Will the Marlins soak Miami taxpayers yet again?
Last night's World Series Game 3, in the dreadful cavernous box of Miami's Pro Player Stadium, was yet another demonstration of why professional sporting venues and municipal financing are a toxic mix for fan and taxpayer alike.
The scrappy Florida Marlins came into existence just 10 years ago, during Major League Baseball's penultimate round of expansion. The sport, which features some of the queerest non-market economics of any industry—employees can be forced to play for their original organization for as long as 13 years, big-spending teams pay a "luxury tax" to penny-pinchers, gazillionaire owners claim poverty while pocketing a $120 million profit in just five years of management—has mastered the art of touching off bidding wars between cities desperate to bribe their way into the big leagues.
The Marlins' original owner was the now reviled H. Wayne Huizenga, who to this day continues to receive baskets of taxpayer-financed goodies (including a $2 million annual tax rebate from the State of Florida), for his philanthropic act of bringing pro baseball to Miami.
Huizenga was also (as of January 1994) 100 percent owner of both the Miami Dolphins and what was then called Joe Robbie Stadium. The facility's 16-year history is drenched with public money—from the municipal and county bonds the Dolphins failed to convince residents were needed to upgrade the beautiful Orange Bowl stadium, to two other failed attempts to raise Miami taxes for repairs, to the National Football League's refusal to hold Super Bowls at the Orange Bowl until a stadium enhancement was settled, to the city's 1985 decision to let Joe Robbie issue $85 million in tax-exempt bonds to build a new home.
Despite owning the fancy new stadium, the two pro-sports franchises that played in it, and the Marlins' cable broadcast company, Huizenga immediately started whining to Miami-Dade County residents about needing a retractable-roof stadium to keep out the rain, and being too poor to finance it himself. In an act of crazed petulance, he shelled out millions to field what became a World Champion team in 1997, complaining all the while that the fans didn't appreciate what terrible financial pain (a $30 million one-year loss!) he was suffering for their gain.
Baseball economist Andrew Zimbalist has successfully demolished Huizenga's ludicrous claims, arriving at a 1997 operating profit of nearly $14 million. No matter—Huizenga punished his allegedly unappreciative customers by conducting, in Zimbalist's words, "the most radical fire sale of players in baseball history, lowering the Marlins' payroll from $53 million in 1997 to $13 million in mid-July 1998."
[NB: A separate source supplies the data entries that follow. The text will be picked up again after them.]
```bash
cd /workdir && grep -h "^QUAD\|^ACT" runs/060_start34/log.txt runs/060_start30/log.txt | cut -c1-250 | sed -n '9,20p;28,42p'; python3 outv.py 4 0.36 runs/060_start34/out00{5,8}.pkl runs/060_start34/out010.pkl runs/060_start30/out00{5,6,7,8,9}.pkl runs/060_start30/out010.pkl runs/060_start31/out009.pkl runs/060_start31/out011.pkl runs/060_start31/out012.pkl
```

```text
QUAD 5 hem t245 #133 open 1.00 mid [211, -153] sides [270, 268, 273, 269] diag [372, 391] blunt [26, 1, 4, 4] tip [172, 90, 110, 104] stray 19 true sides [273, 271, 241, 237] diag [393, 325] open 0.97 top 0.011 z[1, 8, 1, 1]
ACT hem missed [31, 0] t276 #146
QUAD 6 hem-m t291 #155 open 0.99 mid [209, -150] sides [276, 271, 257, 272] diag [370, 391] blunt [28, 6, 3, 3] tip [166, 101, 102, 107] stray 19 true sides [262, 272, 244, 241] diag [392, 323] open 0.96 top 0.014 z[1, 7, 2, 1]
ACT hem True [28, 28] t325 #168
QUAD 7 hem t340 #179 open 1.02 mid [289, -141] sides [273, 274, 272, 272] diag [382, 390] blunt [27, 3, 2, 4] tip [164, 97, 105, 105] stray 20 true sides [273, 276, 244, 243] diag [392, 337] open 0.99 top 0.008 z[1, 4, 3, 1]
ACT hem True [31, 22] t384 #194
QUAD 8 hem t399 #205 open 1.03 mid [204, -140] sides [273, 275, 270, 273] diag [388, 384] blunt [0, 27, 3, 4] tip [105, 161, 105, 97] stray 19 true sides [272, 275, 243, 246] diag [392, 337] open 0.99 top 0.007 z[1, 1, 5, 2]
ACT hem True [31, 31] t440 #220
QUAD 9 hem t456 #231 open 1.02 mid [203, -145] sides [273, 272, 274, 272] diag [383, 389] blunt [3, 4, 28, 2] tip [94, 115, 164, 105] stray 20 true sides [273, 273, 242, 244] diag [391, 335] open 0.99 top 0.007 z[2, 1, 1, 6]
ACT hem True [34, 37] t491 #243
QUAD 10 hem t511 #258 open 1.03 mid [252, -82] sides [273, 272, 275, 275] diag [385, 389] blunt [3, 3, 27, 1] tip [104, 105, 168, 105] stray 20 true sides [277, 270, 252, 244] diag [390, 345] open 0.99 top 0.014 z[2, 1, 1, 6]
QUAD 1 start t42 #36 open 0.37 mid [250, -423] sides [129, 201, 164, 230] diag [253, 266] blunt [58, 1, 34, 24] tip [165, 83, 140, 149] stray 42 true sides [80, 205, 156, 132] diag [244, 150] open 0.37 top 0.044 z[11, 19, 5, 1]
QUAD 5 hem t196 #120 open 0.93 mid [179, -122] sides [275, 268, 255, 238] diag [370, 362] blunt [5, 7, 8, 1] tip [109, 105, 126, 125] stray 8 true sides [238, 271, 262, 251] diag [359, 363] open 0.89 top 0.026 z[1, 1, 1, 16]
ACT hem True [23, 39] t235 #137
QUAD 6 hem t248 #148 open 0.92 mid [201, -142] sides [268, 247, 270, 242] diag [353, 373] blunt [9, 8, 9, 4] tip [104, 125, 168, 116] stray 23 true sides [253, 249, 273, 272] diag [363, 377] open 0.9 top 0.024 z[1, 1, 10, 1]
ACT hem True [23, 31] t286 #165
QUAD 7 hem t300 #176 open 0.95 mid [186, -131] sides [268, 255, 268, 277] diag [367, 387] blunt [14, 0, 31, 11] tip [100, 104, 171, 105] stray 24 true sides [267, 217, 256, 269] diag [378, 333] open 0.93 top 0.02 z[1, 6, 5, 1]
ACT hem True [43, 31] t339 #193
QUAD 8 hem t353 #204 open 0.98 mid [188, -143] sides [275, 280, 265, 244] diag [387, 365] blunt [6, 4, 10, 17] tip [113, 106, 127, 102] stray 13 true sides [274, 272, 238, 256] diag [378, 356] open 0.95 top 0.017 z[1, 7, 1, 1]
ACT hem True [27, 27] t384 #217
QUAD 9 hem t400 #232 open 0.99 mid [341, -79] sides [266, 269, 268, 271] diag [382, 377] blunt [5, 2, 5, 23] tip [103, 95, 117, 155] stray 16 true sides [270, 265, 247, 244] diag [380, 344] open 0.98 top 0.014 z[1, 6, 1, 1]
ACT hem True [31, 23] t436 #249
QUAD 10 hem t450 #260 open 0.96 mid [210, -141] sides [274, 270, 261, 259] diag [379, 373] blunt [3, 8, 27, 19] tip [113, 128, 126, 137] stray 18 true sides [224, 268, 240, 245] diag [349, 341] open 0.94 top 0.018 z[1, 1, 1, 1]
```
He then sold the team to John Henry (now owner of the Red Sox), for a $65 million profit after just five years of supposed poverty. And the terms of his sale were incredibly favorable, mostly because Huizenga still owns the stadium, and is charging extortionate rent. According to the South Florida Sun-Sentinel, "The Marlins pay rent and the cost of stadium ushers, custodians, ticket takers and security. The team receives 70 percent of the net revenue from the sale of food, beverages and souvenirs and just 37.5 percent of the $9 parking fee. The team gets none of the revenue from [luxury] suites." Huizenga gets everything else.
As the Palm Beach Post and Los Angeles Times have both reported in some detail, the lease terms prevent the Marlins from earning enough to leave the ugly, dual-use stadium, which is one of the last baseball parks to share space with the NFL. In an act of still more irony, Huizenga's infamous behavior, coupled with the team's resurgent success, might lead to yet another round of tax money for yet another new stadium.
"Voters and politicians are more amenable to giving [the new owners] a subsidy because now people like the Marlins instead of hating them, which is what Huizenga accomplished," Zimbalist told the Post. Baseball Commissioner Bud Selig, himself an incompetent, bull-spewing team owner, is greedily eyeing Miami-Dade's till. The Marlins owners, Selig told the Times, are "quite optimistic, and I hope they're right. They believe [the club's current success] is really helping them to get the stadium they obviously need."
Shockingly, as the valuable baseball economist Doug Pappas has shown, the majority of Major League stadiums are still at least partially government-owned. Unsurprisingly, cities are much worse at managing huge facilities than self-interested private owners—the San Francisco Giants' gorgeous Pac Bell Park, the first privately financed baseball stadium since 1962, uncoincidentally generates the most revenue of any ballpark in the game, Pappas found.
Cities make lousy stadium owners, as any lonely football fan in Los Angeles can tell you. Yet L.A, in addition to San Francisco, may be generating hope for advocates of pro-sports welfare reform. Despite its size, and local politicians' delusions of grandeur, city residents have refused so far to shell out tax breaks and other sweetheart deals to lure a football franchise back to town. League officials need L.A. more than L.A. needs them.
If only less-confident regions could learn the joys of just saying no.